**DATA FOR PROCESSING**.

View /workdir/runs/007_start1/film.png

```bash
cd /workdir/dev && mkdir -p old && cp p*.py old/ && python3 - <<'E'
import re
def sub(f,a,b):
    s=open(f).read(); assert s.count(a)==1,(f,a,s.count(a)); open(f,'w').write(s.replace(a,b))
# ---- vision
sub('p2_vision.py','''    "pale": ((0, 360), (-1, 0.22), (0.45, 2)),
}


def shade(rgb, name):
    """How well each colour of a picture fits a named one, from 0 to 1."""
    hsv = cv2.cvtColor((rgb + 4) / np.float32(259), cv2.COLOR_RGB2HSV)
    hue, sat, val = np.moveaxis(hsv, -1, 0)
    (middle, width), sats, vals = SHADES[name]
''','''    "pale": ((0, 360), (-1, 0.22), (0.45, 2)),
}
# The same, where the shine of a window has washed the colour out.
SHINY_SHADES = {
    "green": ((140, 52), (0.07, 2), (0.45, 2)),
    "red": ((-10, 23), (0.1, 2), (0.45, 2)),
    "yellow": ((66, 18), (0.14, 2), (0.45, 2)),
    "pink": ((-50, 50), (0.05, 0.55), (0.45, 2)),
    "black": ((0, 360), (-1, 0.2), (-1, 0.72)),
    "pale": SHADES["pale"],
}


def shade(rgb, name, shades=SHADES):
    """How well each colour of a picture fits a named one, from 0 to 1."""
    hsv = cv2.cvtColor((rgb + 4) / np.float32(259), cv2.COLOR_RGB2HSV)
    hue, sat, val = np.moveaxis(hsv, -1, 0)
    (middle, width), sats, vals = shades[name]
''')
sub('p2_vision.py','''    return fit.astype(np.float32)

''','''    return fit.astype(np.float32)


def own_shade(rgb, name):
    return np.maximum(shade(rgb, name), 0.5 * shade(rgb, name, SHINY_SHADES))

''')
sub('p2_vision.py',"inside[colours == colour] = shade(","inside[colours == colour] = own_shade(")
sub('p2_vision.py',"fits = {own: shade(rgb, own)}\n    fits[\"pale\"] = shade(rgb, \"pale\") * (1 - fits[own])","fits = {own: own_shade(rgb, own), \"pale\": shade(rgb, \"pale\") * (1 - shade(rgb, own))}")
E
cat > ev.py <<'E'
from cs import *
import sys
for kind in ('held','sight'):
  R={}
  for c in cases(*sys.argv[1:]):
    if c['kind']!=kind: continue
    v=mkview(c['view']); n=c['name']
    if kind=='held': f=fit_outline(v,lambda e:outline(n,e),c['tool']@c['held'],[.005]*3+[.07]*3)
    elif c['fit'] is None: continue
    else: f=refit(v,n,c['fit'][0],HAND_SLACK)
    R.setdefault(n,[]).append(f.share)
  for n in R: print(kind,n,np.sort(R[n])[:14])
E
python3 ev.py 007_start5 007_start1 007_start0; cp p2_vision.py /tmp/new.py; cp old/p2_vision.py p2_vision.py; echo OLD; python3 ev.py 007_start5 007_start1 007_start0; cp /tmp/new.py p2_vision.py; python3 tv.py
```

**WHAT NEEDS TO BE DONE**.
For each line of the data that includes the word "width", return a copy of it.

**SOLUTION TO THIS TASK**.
    (middle, width), sats, vals = SHADES[name]
    (middle, width), sats, vals = shades[name]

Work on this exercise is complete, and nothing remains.